Brown thrasher

AI-powered BirdNET app makes citizen science easier

The BirdNET app, a free machine-learning powered tool that can identify more than 3,000 birds by sound alone, generates reliable scientific data and makes it easier for people to contribute citizen-science data on birds by simply recording sounds, according to new Cornell research.

“The most exciting part of this work is how simple it is for people to participate in bird research and conservation,” said Connor Wood, research associate in the K. Lisa Yang Center for Conservation Bioacoustics at the Cornell Lab of Ornithology and lead author of “The Machine Learning-Powered BirdNET App Reduces Barriers to Global Bird Research by Enabling Citizen Science Participation,” which published June 28 in PLOS Biology.

“You don’t need to know anything about birds, you just need a smartphone, and the BirdNET app can then provide both you and the research team with a prediction for what bird you’ve heard,” Wood said. “This has led to tremendous participation worldwide, which translates to an incredible wealth of data. It’s really a testament to an enthusiasm for birds that unites people from all walks of life.”

The study suggests that the BirdNET app lowers the barrier to citizen science because it doesn’t require bird-identification skills. Users simply listen for birds and tap the app to record. BirdNET uses artificial intelligence to automatically identify the species by sound and captures the recording for use in research.

“Our guiding design principles were that we needed an accurate algorithm and a simple user interface,” said study co-author Stefan Kahl in the Yang Center at the Cornell Lab of Ornithology, who led the technical development. “Otherwise, users would not return to the app.”

The results exceeded expectations: Since its launch in 2018, more than 2.2 million people have contributed data.

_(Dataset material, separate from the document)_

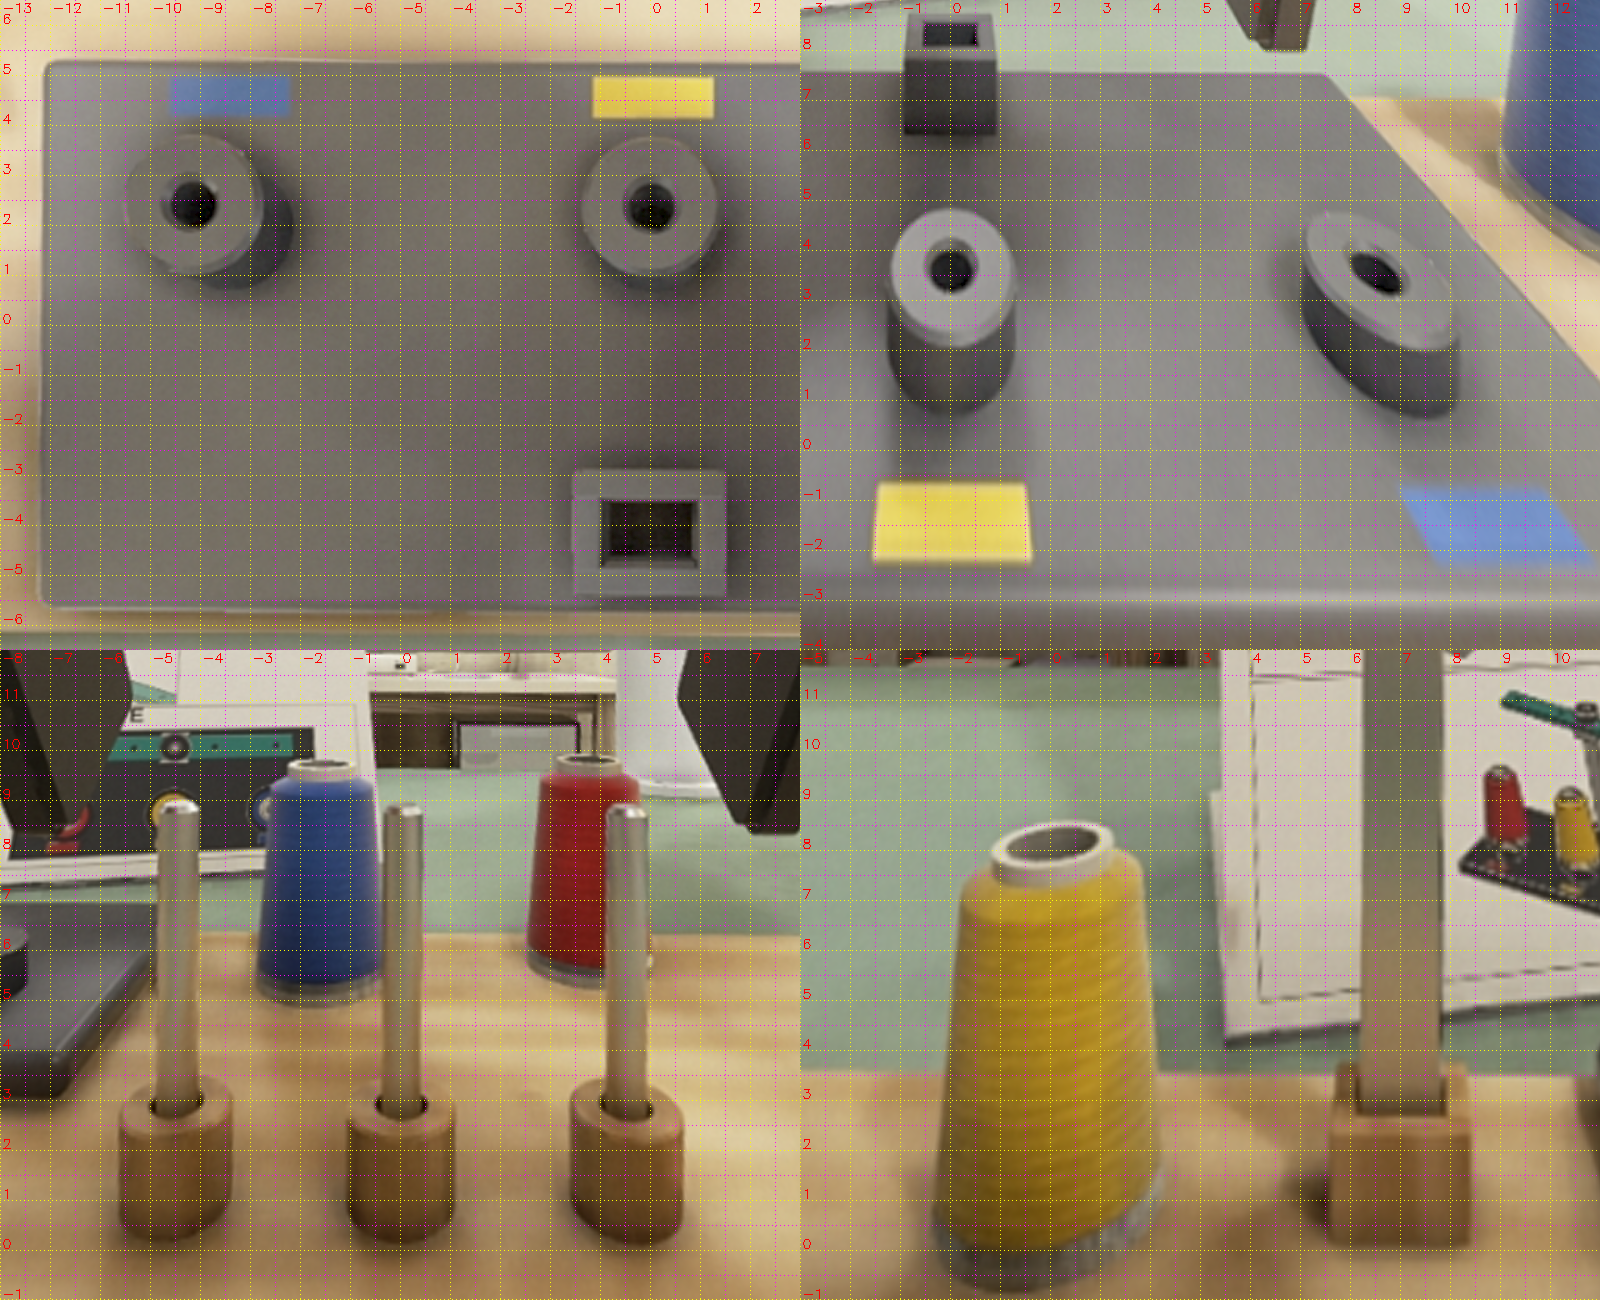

To test whether the app could generate reliable scientific data, the authors selected four test cases in the United States and Europe in which conventional research had already provided robust answers. Their study shows, for example, that BirdNET app data successfully replicated the known distribution pattern of song-types among white-throated sparrows, and the seasonal and migratory ranges of the brown thrasher.

Validating the reliability of the app data for research purposes was the first step in what the authors hope will be a long-term, global research effort – not just for birds, but ultimately for all wildlife and even entire soundscapes. The app is available for both iOS and Android platforms.

The BirdNET app is part of the Cornell Lab of Ornithology’s suite of tools, including the educational Merlin Bird ID app and citizen-science apps eBird, NestWatch and Project FeederWatch, which together have generated more than 1 billion bird observations, sounds and photos from participants around the world for use in science and conservation.

This project was supported by Jake Holshuh, the Arthur Vining Davis Foundations, European Union, European Social Fund for Germany and German Federal Ministry of Education and Research.

Pat Leonard is a staff writer at the Cornell Lab of Ornithology.